Embarques Brasileiros Sustentam Cotações Futuras do Café


 

O recrudescimento da pandemia no Brasil, atingindo patamares inimagináveis de contaminados e mortos, adicionou mais incertezas quanto a uma possível retomada da economia do país. Essa dúvida se reflete no mercado de cambial em que os investidores buscam refúgio para preservação de seu patrimônio por meio da aquisição de dólares, pressionando suas cotações.

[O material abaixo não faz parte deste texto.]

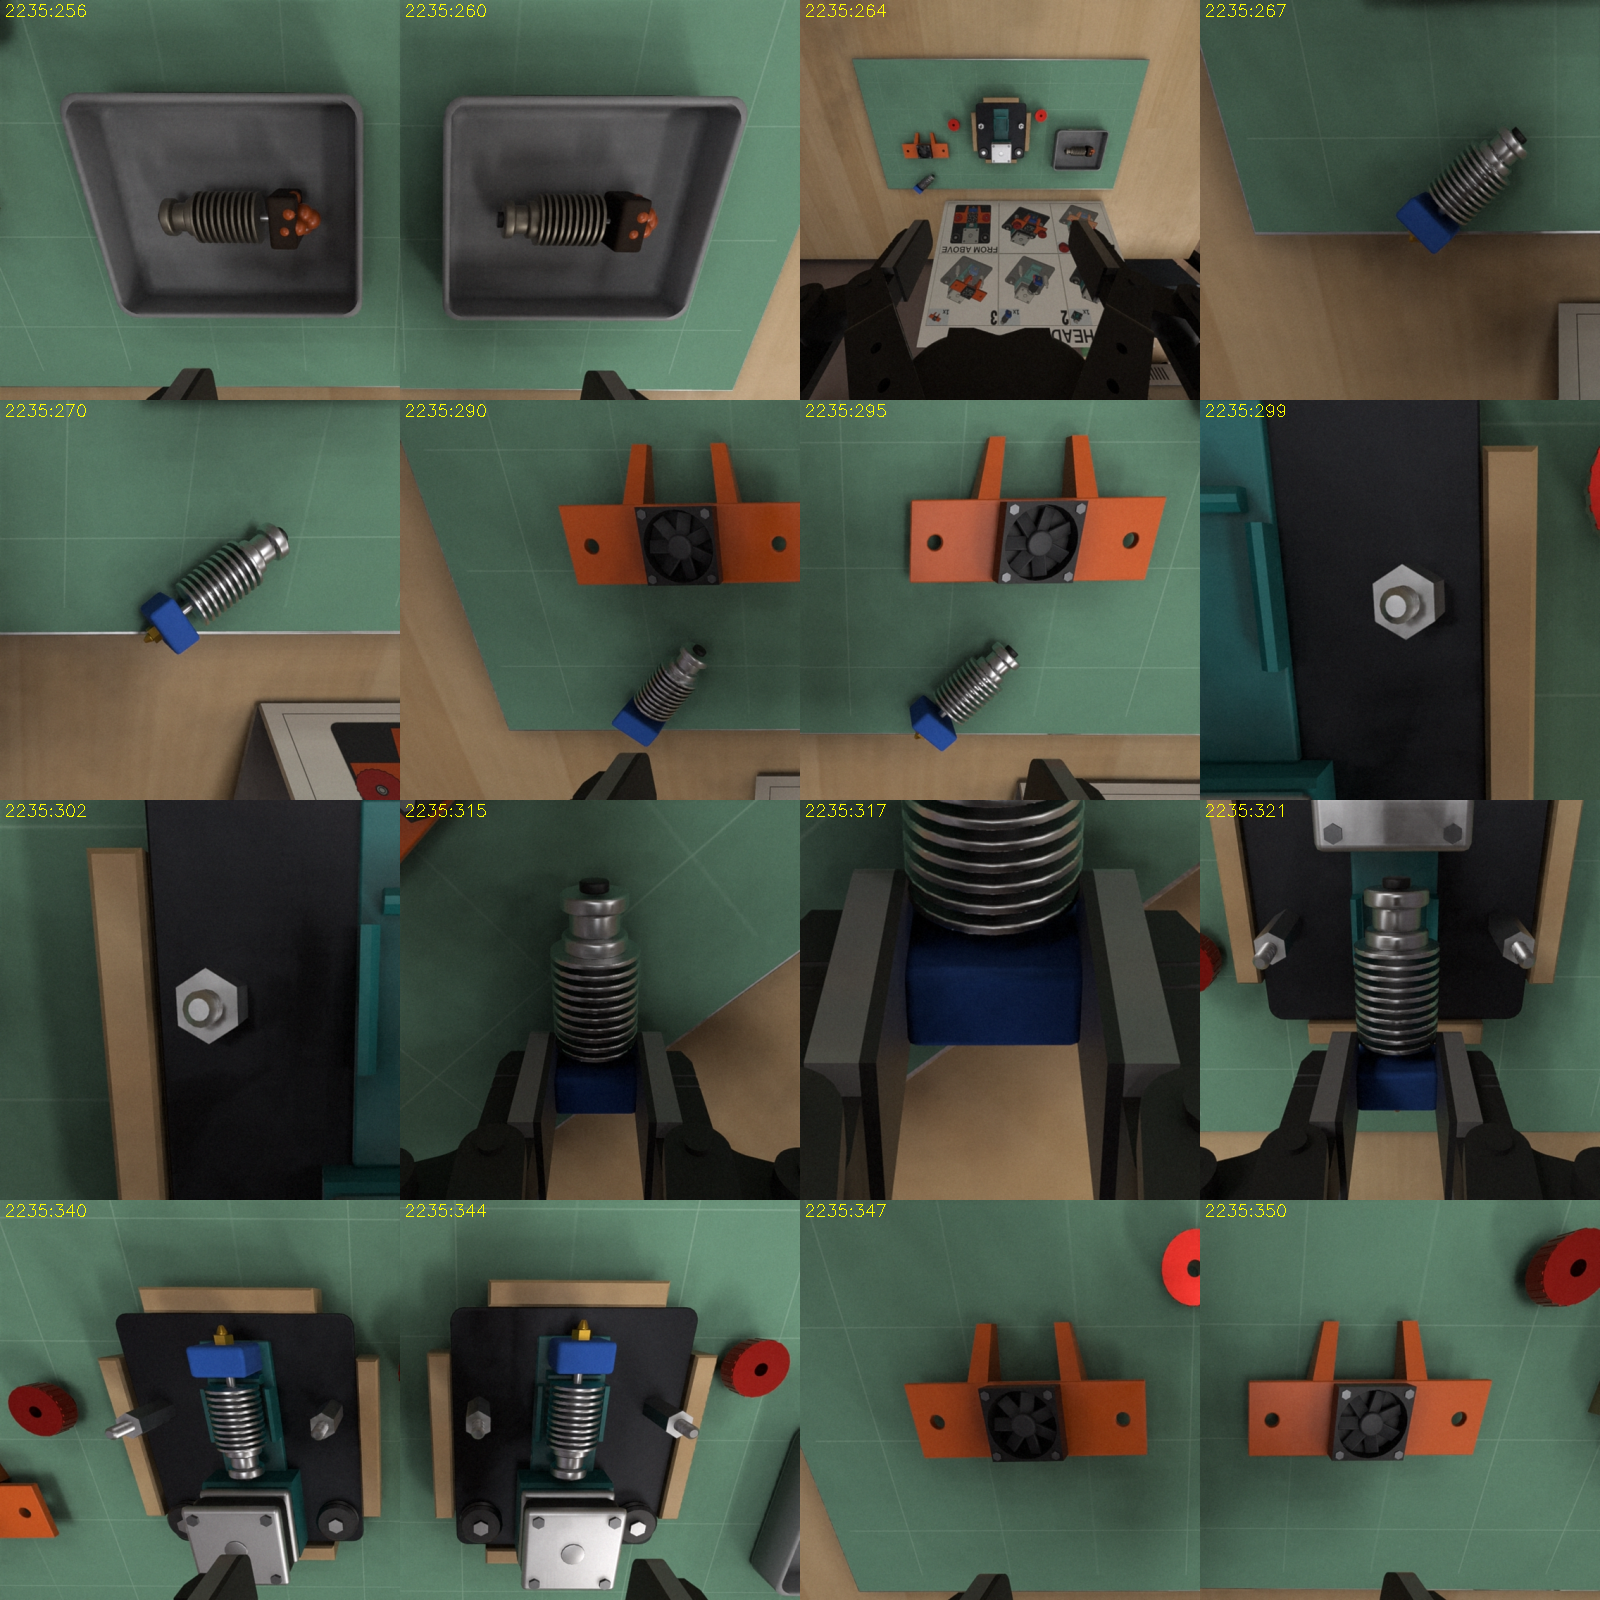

Ademais, essas mesmas incertezas represam investimentos estrangeiros, diminuindo a oferta de moeda que não foi compensada pela evolução das exportações que exibiram resultado cambial no bimestre abaixo de anos anteriores - apenas US$0,17 bilhão de saldo cambial no primeiro bimestre de 20212 (Figura 1).

 

Embora o primeiro bimestre tenha exibido pífio resultado para a balança comercial brasileira, há estimativas de que, em 2021, poderá ser obtido recorde histórico nessa conta, podendo alcançar US$90 bilhões, capitaneado por um provável excelente desempenho das commodities minerais e agrícolas. Esse desempenho, associado tanto à aceleração das privatizações programadas para o ano como à elevação da taxa SELIC, tem potencial de reverter a tendência de alavancagem do dólar, estabilizando mais suas cotações em médio prazo.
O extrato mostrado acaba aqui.